Maduro’s attacks against the izquierda trasnochada were meant to counter the critiques by the APR and left opposition groups of the so-called “Anti-Blockade Law” passed by the imposed National Constituent Assembly. This law proposes in its articles 26 and 29 a deepening of the government’s privatization policies. After the 2021 parliamentary elections—which were widely boycotted—the newly-elected, Maduro-controlled National Assembly began to hold meetings with business associations such as Fedecamaras (chambers of commerce) and Conindustria (private industries), to open negotiations on the division of spoils over the privatization of state companies and assets, in exchange for support in requesting the lifting of foreign economic and individual sanctions, in an attempt to opening a public negotiation with the Biden administration and the European Union. Meanwhile the government continued its attacks on the PCV, accusing it of serving imperialist interests, and cutting the speaking rights of the sole PCV member in the National Assembly, Oscar Figuera.

On January 30 of 2021, the PCV responded with a statement, that without saying it expressly, constitutes a break with Maduro. In it, the Party denounced the implementation underway of a “brutal neoliberal adjustment” and urged “to correct this call to intolerance, hatred, persecution and disrespect for the exercise of political and democratic rights.” 
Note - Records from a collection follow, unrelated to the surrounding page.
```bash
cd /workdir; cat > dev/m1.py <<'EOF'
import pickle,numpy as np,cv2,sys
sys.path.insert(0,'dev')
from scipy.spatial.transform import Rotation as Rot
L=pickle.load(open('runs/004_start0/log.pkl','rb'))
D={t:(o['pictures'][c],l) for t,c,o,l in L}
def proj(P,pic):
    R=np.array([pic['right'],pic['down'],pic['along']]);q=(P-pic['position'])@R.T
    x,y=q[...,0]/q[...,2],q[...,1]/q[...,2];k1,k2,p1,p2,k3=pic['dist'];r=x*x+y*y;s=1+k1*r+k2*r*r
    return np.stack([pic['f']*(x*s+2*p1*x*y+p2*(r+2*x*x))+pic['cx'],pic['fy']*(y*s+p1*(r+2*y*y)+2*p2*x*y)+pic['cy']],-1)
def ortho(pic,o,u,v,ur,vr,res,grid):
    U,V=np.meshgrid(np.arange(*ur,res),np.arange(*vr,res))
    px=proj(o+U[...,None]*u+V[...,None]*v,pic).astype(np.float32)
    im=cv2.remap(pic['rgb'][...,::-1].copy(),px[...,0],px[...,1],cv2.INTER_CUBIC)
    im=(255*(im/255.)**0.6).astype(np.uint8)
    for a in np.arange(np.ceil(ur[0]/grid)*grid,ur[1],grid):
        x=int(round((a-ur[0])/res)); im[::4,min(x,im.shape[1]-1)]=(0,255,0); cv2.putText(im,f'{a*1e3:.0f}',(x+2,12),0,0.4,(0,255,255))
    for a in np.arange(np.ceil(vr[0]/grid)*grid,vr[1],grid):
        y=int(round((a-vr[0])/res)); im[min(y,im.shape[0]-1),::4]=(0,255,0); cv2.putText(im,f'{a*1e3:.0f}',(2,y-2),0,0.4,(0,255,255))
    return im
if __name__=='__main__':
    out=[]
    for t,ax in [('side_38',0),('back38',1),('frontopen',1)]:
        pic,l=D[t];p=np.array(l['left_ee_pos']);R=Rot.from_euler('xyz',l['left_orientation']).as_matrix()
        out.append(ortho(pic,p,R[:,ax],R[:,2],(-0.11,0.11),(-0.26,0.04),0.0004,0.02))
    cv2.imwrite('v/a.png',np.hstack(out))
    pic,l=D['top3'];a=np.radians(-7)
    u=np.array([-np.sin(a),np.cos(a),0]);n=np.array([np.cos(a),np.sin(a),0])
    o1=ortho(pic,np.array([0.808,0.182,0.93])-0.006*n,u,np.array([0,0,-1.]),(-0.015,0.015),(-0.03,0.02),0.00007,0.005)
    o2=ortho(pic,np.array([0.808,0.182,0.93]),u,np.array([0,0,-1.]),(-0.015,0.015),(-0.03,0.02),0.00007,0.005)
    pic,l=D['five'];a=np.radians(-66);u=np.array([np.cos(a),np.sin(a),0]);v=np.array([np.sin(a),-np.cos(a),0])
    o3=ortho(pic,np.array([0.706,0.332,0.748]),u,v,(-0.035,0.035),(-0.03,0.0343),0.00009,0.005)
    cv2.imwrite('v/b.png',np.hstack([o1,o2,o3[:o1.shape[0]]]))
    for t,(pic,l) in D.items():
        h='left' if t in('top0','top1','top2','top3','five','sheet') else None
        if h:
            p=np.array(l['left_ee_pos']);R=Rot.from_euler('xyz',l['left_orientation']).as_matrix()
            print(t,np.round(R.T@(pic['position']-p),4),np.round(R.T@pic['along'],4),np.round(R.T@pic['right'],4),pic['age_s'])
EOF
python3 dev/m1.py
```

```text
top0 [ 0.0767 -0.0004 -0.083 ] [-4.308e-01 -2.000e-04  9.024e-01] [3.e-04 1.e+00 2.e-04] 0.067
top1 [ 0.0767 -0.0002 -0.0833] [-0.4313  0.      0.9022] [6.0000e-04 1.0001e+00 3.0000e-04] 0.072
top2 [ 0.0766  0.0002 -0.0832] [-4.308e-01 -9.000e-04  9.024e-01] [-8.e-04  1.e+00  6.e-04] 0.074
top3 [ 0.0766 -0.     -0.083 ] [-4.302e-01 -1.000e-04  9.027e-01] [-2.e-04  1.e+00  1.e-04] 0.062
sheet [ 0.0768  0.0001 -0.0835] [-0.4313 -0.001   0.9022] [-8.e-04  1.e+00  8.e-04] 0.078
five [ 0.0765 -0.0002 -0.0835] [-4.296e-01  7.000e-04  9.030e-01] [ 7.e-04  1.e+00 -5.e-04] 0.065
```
Yet those policies that the PCV now totally rejects have their origin in the inflationary adjustment that began in 2013 and in the attempts to attract transnational capital with the 2014 decree-law of foreign investment and Special Economic Zones and the opening up of the Orinoco Mining Arc—and the consolidation since 2016 of a dictatorial regime. Only now the PCV recognizes the authoritarian policies of the Maduro Government, warning in the above-mentioned document that this path “may lead to fascism.” 

However, although it is an advance for the PCV to recognize this, the Party still limits itself to defending the democratic rights and freedoms for Chavista militants only, as if it be right that the rest of the Venezuelan population of different political orientations should be deprived of political rights. In this, they remain in agreement with the leaders of the Chavista government. 

The “critical Chavismo” of the PCV that opposes Maduro—while still vindicating Chavez and his contributions to the so-called national liberation—has already failed before, when it was pursued by Marea Socialista and Redes. Chavismo is a national-populist movement with military characteristics, with a logic of command-obedience between leadership and bases. PCV can only channel the grievances of militant Chavistas, yielding it derisory results in the 2021 parliamentary elections.